Delphinarium de Beauval : Un « Centre d’études » ou la Perpétuation de la Captivité ? Code Animal Dénonce un Contournement Légal

Dans un communiqué de presse, les organisations de protection animale, dont Code Animal, s’opposent fermement au projet d’installation pour dauphins annoncé par le ZooParc de Beauval.
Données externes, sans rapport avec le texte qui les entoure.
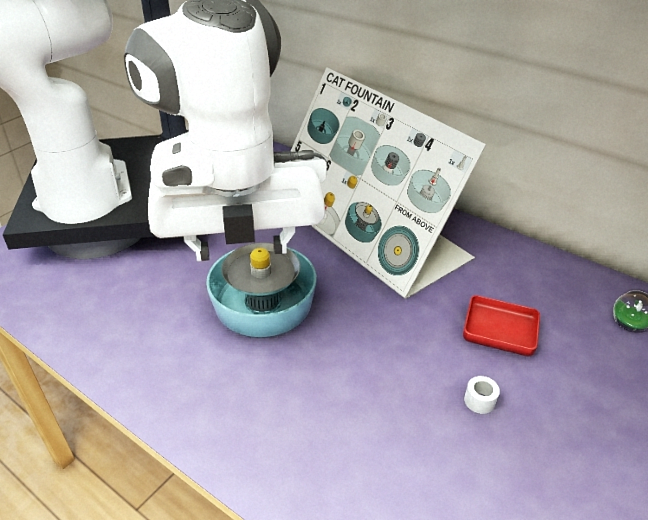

Sous le nom de « Centre d’Études et de Sauvegarde pour dauphins », le projet est dénoncé comme un nouveau delphinarium déguisé, dont les caractéristiques contreviennent aux objectifs de fin de captivité fixés par la LOI n° 2021-1539 du 30 novembre 2021 visant à lutter contre la maltraitance animale et conforter le lien entre les animaux et les hommes.

L’annonce récente d’une ouverture en 2027 pour un coût total de 25 millions d’euros et le déplacement de M. Mathieu Lefèvre (Ministère de la Transition Écologique) la semaine dernière illustre une accélération du projet, malgré les inquiétudes majeures des ONG.

Au-Delà des Apparences 

Le communiqué du ZooParc de Beauval met en avant une infrastructure “spectaculaire” pour le public : une capacité d’accueil de 20 à 30 dauphins répartis dans sept bassins, dont trois vastes lagons paysagers, contenant plus de 30 000 mètres cubes d’eau de mer reconstituée.

Selon l’analyse de One voice, parmi ces 7 bassins, 4 seront des bassins techniques ou de soin et seulement 3 seront les bassins où seront détenus les 20 à 30 dauphins. Soit l’équivalent d’une superficie totale de Marineland et Planète sauvage. Autrement dit, pour les animaux, rien ne change.

Le parc promet des aménagements sophistiqués tels que des plages, des rochers, des vagues et des courants naturels, dans le but avoué “de recréer un environnement proche de celui que les cétacés connaissent dans la nature”. Mais seulement pour le plaisir des clients.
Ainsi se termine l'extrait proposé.